PORTLAND, Ore. — Either you are obsessed with it, or you can’t stand it. But if you’ve eaten fresh tofu at a restaurant here in Portland, it likely came from Ota Tofu. In their shop off the corner of Southeast Stark and Sandy Boulevard there is more than 100 years of tradition at work.

Ota Tofu is the oldest tofu house in the country. The Ota family opened the Southeast Portland shop in 1911. While others tofu makers have gone automated, Ota remains deeply rooted in Japanese tradition and handmade techniques.

“The tradition piece is really important to really maintain this process – this high-quality tofu,” Ota Tofu Owner Jason Ogata said.

Ogata is and his family bought the tofu house in March 2019. For him and many around the region, it is a Portland institution and so too is the Ota family.

“I have people coming in every single week saying that they don’t make tofu like this anymore anywhere and they can’t find it anywhere [else],” Ogata said.

So, when Ogata heard the Ota family was thinking about selling the business, he did not hesitate.

“I thought, they cannot close these doors, right? And I’d be honored to take this over and keep this tradition,” he said.

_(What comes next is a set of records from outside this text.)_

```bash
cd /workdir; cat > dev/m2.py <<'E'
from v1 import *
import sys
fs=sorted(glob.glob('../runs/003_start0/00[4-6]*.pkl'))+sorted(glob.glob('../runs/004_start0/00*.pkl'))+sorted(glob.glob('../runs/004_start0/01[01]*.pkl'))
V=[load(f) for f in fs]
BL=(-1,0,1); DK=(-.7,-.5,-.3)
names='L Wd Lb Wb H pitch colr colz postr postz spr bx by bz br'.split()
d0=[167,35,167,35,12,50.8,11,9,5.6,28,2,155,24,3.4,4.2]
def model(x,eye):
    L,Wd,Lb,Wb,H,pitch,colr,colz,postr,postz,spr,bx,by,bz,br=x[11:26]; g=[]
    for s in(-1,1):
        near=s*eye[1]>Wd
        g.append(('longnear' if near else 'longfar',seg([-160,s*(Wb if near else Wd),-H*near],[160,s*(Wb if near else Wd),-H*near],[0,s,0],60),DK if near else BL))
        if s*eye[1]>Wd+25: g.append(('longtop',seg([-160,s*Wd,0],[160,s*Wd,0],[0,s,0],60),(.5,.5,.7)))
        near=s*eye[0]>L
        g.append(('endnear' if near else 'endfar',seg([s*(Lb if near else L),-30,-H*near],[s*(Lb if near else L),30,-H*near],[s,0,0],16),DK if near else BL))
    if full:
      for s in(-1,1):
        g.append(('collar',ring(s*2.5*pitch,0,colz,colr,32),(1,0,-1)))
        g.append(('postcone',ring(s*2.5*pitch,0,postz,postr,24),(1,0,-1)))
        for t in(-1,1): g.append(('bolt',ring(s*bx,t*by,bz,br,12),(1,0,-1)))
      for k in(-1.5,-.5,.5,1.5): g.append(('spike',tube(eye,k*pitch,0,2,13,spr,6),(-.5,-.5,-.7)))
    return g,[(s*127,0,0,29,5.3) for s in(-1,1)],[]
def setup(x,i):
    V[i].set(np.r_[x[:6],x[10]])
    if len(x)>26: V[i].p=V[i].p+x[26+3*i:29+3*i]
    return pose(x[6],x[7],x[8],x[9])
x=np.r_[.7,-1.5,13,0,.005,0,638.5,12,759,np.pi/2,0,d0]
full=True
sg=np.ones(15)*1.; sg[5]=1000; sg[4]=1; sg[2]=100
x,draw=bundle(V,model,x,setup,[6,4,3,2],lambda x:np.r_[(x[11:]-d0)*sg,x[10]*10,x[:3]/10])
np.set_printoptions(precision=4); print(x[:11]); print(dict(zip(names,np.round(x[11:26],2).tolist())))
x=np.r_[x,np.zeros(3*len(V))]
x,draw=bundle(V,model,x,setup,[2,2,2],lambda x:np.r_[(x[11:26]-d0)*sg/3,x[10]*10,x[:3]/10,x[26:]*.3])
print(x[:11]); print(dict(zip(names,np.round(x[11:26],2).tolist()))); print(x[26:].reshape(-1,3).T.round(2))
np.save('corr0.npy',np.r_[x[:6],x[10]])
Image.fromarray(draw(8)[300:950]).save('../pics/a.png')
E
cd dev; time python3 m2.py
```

In March 2019 the Otas passed the torch to the Ogatas, changing ownership, but not their methods or staff.

“It’s very labor intensive and we do it for a reason. Because we think that it is the best way to make tofu and it makes it taste the best,” Ogata said.

Ogata admits he didn’t have, really any, experience making tofu before buying the business, but the Ota family set him up for success by passing down their culinary customs.

A member of the Ota family is still working at the tofu house every day, to oversee operations and to continue to teach Ogata his methods.

“They’ve [the Ota family] really taught me every single step of the process so I can carry on this tradition,” Ogata said.

Most tofu makers have gone automated, producing tofu with the touch of a button, but not Ota.

“This process is different than any other tofu company around here, locally especially,” Ogata said. “A lot of our competitors make machine-made tofu, where really, it’s just a very automated process.”

From soft to extra firm, Ogata says they make about 3,000 pounds of tofu every day. Some of the tofu is packaged for local markets. The rest goes in buckets for more than 100 Portland restaurant and in Tupperware for local customers.

Steve Wright was there to pick up his batch for local vegan restaurant, The Vertical Diner. The tofu was made that morning to be served the same night.

“It’s just such a better product,” Wright said. “Any good restaurant in Portland right now that’s selling tofu dishes is using this product. The real stuff, you know.”

Other Ota faithful come in with their containers from home to get their soybean sustenance.

“We encourage them. So, they just bring their Tupperware in and we put the tofu blocks in their Tupperware and they go home and put it in their fridge and enjoy it, either that night or they can save it for the next couple of days,” Ogata said.

In taking over the business, Ogata is keeping traditions alive, but he also has a mission.

“I want as many people to eat tofu as possible. Tofu is very healthy,” he said. “High protein, high calcium, high fiber-based food and the more people that eat it, the healthier people are.”

Ota Tofu is a taste of tradition and that's a responsibility Ogata does not take likely. He says it's an honor to continue this century-old fixture in Portland cuisine.

“I am just very honored to take this on and feel a huge responsibility to take this on and then also grow it to make sure that as many people enjoy this tofu as possible,” he said.